Los Angeles Superior Court Judge Elaine Lu ruled that Jennifer Spargifiore was bound by the terms of agreements she signed in 2016 and 2018 in which she said she would arbitrate disputes. Lu heard arguments on May 27 and then took the case under submission June 3.

In a sworn declaration, Spargifiore said that before filing her lawsuit, she knew nothing about having signed any arbitration agreements with Panda Express.

In her suit filed Feb. 26, Spargifiore, 23, alleged the 2019 incident was part of a trust-building activity hosted by Panda Express and the self- improvement consulting company Alive Seminars and Coaching Academy. Her manager allegedly told her that the seminar was required to be considered for a promotion.

The lawsuit stated that the plaintiff worked at the Santa Clarita Panda Express from August 2016 to July 2019 and that the sessions “bizarre and quickly devolved into psychological abuse.”

The incident in question happened July 13, 2019, where Spargifiore participated in an exercise wherein she was forced to strip to her underwear under the guise of trust-building, according to the lawsuit.

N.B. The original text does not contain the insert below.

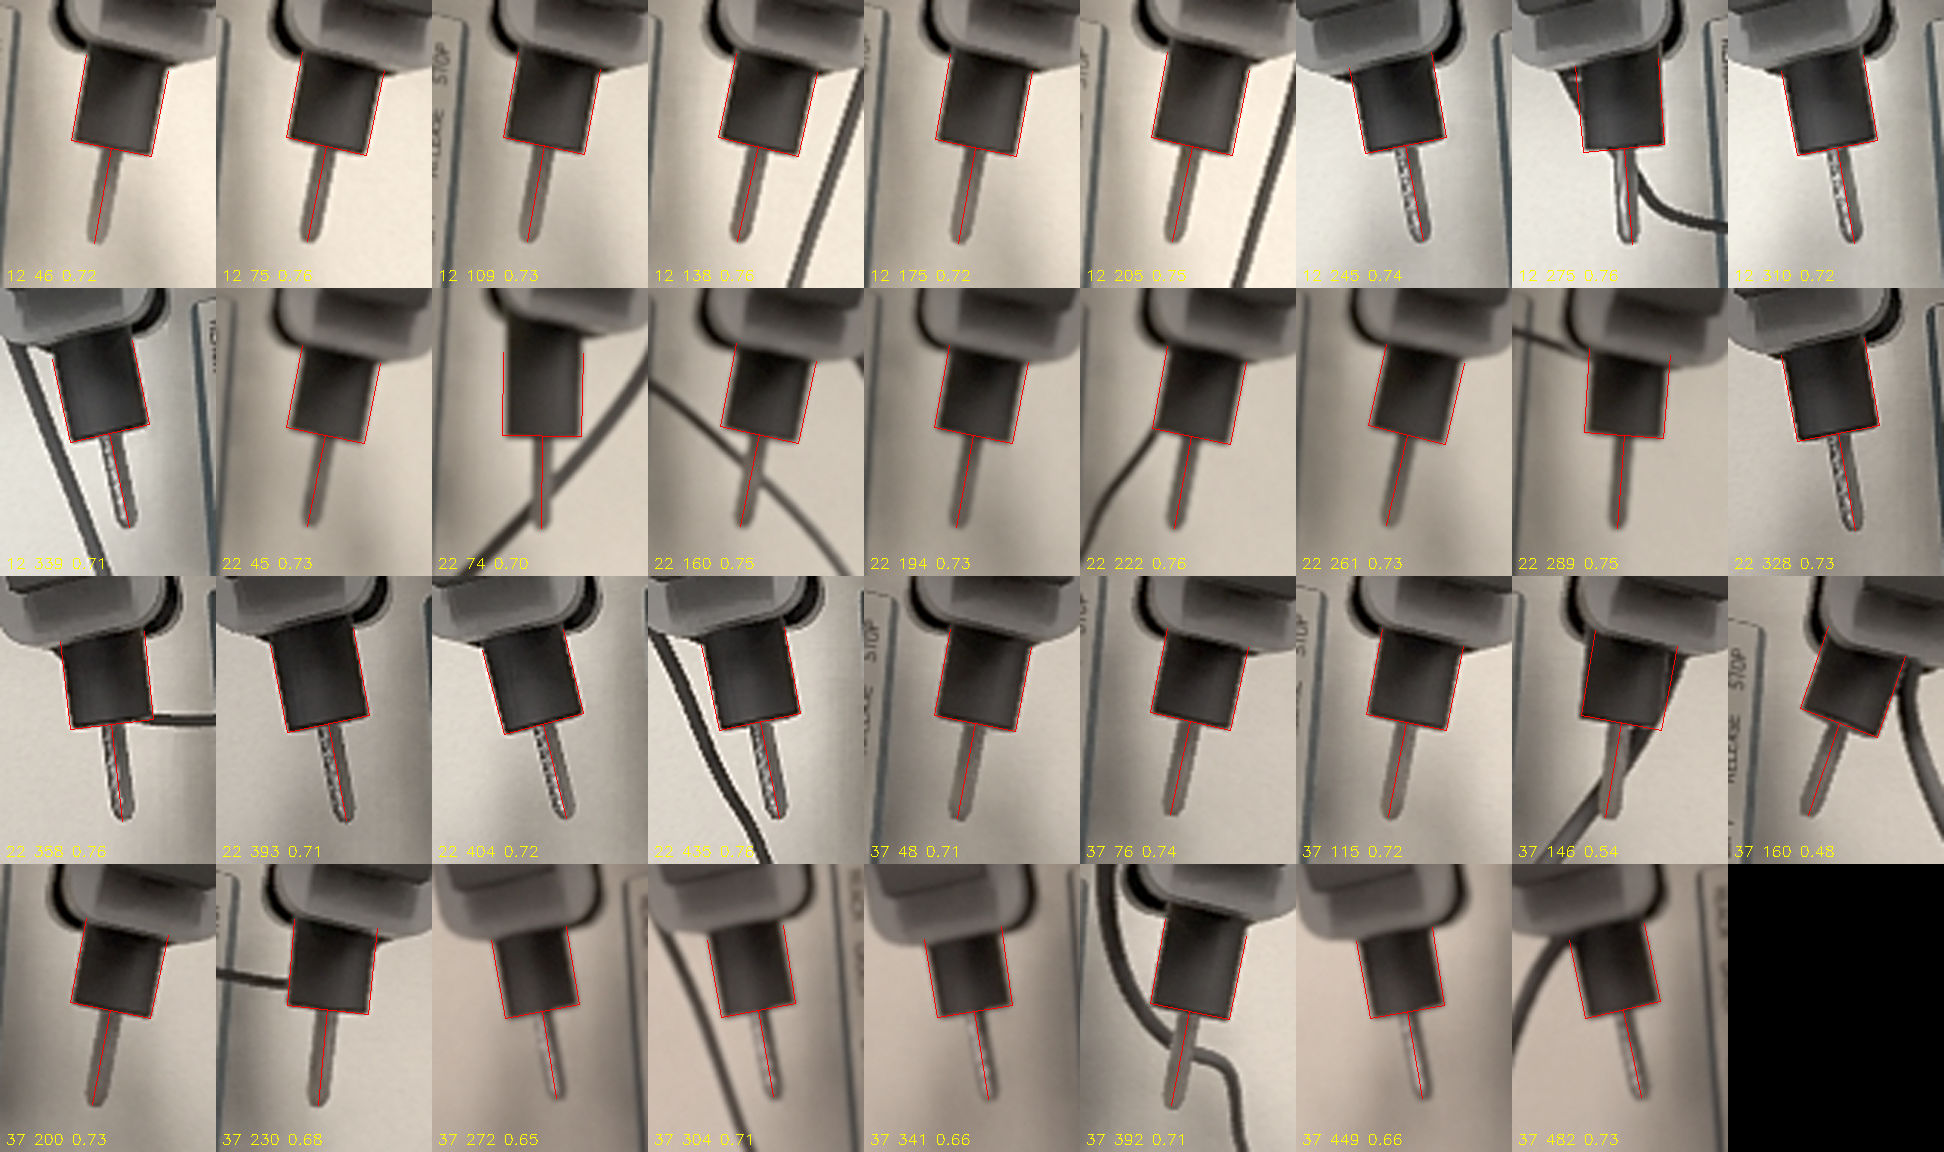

“The seminar more and more resembled a cult initiation ritual as time went on,” the lawsuit states.

Spargifiore went into the seminar “hopeful and optimistic about her future at Panda Express. She left it three days later scarred and downtrodden,” the suit states.

Panda Express told her to attend the seminar and made it clear that any promotion depended on it, according to the suit. Panda Express, however, did not care about Spargifiore’s experience at Alive Seminars or that she had been humiliated in front of her co-workers, the suit alleges.

“Her chances of promotion were destroyed,” the suit states. “She had been forced to strip in front of her co-workers.”

Spargifiore’s work conditions became intolerable and she was forced to resign as a result in July 2019, her suit alleges.

The fast-food eatery’s parent company, Panda Restaurant Group, previously said it had launched its own investigation into Spargifiore’s allegations.

“We do not condone the kind of behavior described in the lawsuit, and it is deeply concerning to us,” the statement read.